Outre le fait que si je t'envoyais un email tu ne répondrais pas avant un mois, au moins ai-je ainsi l'assurance - comme tu le fais si bien remarquer à Ska - que tu me réponds non pour ce que je suis mais pour ce que je dis.

Les règles du jeu on juste un peu changé : maintenant il faut être clair, concis et efficace. Tout le contraire de l'échange de courriers avec toi ! Il faut saisir l'occasion, la bonne entrée dans to blog qui nous permettra de dire ce qui nous tient à coeur et en finir avant qu'elle ne quitte la première page. Quand nous étions enfants nous jouions à des jeux d'enfant. Maintenant nos jeux sont juste plus compliqués, plus cruels aussi.

> Mais je ne te demande pas d'abandonner l'anonymat, juste
> de changer de canal, parce que la conversation par le
> système de commentaires de ce blog, ça devient vraiment
> pénible.

oui, plus pénibles aussi…

Sans compter qu'il est toujours intéressant d'apprendre que je sonne simplement, complètement et évidemment faux comme un piano. En somme Ska me dit qu'il ne veut pas jouer avec moi. Les interventions de Phi sont plus complexes, je n'ai pas encore tout compris mais j'y travaille.

Bref, c'est très intéressant.
Oui, c'est pénible aussi… et alors ?

phi (2004-02-26T13:09:37Z)

Tiens, ça me fait penser que j'aime bien couper les cheveux en 64 (quand ce n'est en 1729) mais que j'analyse assez peu mes états simples.

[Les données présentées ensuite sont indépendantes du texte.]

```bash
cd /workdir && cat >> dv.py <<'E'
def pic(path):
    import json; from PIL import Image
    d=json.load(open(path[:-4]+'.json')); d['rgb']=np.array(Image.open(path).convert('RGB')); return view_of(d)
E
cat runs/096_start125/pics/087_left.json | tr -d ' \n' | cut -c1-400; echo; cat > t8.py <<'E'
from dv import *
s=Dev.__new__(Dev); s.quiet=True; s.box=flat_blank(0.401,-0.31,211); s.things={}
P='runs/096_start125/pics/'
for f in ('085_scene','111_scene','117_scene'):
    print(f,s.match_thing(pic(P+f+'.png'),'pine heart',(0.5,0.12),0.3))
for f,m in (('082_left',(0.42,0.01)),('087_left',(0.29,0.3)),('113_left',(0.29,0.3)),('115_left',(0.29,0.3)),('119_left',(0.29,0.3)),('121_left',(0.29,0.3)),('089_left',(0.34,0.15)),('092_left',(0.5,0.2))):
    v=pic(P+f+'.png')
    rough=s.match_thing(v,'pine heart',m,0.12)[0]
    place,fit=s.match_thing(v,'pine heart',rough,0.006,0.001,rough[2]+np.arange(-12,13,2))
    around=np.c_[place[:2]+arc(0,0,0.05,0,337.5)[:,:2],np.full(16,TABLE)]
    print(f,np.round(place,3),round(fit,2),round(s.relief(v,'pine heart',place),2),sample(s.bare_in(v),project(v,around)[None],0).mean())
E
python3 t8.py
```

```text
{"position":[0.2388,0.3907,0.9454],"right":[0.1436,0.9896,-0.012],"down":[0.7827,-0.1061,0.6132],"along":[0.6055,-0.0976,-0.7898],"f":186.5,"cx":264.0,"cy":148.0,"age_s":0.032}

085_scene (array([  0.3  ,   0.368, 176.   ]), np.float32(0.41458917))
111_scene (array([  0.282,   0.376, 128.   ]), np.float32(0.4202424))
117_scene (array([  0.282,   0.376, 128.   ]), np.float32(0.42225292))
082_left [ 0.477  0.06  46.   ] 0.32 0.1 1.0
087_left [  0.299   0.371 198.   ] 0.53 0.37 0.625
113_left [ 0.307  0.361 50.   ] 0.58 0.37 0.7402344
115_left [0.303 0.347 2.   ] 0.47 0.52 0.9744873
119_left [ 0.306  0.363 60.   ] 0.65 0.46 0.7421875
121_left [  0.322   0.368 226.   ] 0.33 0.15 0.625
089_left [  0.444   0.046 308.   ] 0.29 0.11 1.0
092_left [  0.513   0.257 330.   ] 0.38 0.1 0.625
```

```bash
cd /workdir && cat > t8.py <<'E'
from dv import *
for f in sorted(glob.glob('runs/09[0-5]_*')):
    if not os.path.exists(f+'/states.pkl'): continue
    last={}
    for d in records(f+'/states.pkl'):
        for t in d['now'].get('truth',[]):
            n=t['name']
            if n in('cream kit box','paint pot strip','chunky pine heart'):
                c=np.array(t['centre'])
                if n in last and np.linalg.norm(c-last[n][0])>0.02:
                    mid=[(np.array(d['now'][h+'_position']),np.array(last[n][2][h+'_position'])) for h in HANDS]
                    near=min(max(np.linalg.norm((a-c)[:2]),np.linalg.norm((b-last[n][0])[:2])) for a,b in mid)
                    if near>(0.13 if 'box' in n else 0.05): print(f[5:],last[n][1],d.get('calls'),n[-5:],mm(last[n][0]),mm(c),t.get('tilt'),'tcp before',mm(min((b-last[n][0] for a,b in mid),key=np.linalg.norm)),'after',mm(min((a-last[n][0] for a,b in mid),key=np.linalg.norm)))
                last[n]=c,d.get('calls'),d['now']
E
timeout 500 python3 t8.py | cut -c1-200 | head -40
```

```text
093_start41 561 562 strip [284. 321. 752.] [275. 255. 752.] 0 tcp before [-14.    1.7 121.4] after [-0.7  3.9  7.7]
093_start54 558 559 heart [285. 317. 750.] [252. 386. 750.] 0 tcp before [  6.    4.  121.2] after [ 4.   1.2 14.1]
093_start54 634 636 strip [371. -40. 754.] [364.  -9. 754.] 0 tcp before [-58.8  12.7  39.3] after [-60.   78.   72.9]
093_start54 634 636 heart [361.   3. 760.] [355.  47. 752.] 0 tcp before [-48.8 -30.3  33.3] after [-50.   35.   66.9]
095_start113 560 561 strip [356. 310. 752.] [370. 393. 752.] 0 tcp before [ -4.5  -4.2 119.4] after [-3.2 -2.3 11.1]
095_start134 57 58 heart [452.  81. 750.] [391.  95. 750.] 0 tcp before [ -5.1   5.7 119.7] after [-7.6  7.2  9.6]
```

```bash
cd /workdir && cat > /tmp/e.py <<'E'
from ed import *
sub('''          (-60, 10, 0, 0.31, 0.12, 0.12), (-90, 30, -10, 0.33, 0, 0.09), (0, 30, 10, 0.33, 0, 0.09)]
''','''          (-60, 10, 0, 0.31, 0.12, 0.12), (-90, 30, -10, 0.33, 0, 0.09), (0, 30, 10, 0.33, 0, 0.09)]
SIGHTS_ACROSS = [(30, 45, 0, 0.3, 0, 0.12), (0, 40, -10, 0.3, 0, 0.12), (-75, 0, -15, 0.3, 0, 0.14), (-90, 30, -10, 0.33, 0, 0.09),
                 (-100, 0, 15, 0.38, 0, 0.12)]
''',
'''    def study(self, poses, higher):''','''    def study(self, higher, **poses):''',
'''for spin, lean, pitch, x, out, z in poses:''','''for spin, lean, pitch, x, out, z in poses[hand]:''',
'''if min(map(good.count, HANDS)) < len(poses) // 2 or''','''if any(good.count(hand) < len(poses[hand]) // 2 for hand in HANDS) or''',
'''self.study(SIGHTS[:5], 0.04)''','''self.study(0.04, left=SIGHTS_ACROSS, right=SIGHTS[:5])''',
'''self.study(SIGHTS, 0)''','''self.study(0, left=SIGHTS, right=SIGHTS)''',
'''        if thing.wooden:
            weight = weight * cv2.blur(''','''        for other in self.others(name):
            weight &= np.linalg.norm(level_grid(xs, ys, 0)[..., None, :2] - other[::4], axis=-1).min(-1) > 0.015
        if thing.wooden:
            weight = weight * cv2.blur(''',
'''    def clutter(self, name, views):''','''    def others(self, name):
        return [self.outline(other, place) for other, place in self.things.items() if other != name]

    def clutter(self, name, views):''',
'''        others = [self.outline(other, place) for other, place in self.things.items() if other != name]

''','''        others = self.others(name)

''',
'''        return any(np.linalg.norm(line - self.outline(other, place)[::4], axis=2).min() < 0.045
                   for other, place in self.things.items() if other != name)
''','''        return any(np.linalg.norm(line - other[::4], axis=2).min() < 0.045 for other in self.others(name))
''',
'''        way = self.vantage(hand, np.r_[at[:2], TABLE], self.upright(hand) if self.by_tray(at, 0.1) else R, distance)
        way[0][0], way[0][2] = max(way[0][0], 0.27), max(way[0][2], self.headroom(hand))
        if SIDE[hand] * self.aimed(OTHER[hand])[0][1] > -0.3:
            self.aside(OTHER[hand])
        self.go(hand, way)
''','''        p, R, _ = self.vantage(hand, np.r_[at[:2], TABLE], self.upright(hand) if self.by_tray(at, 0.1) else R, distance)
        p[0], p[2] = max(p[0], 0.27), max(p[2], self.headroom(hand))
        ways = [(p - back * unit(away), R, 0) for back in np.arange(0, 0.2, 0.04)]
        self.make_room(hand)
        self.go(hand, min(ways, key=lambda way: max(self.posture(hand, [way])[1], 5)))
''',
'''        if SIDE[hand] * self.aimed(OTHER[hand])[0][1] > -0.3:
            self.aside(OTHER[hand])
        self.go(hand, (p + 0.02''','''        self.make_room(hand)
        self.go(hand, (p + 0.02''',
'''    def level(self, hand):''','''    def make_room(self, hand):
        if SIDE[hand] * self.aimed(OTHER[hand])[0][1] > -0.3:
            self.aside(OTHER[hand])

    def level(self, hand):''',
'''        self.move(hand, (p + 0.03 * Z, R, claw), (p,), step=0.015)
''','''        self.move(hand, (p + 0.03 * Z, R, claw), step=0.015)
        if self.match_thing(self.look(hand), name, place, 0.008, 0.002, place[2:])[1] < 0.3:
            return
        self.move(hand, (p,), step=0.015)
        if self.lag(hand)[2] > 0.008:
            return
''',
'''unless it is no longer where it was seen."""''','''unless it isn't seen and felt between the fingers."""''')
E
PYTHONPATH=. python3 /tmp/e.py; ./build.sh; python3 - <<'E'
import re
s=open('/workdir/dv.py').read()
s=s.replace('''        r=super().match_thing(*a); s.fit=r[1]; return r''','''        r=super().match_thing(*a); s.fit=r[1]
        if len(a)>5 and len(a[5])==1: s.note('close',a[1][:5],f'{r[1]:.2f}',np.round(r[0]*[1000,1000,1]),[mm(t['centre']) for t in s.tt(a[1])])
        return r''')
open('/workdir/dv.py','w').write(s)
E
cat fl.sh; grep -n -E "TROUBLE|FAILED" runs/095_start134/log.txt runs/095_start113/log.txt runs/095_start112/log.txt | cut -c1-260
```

Quand je suis heureux ou malheureux dans l'instant, j'en suis rarement conscient. Par contre, les analyses d'états plus complexes ou plus durables sont une pure distraction intellectuelle, sans retentissement affectif (?).
Ce doit être terrible, à chaque fois qu'on est p, de penser à ce qu'on est p, de penser à ce qu'on pense à ce qu'on est p… Pour p="s'endormir", ça ne doit pas faciliter les choses… et inversement, penser qu'on est p ne suffit pas à être p…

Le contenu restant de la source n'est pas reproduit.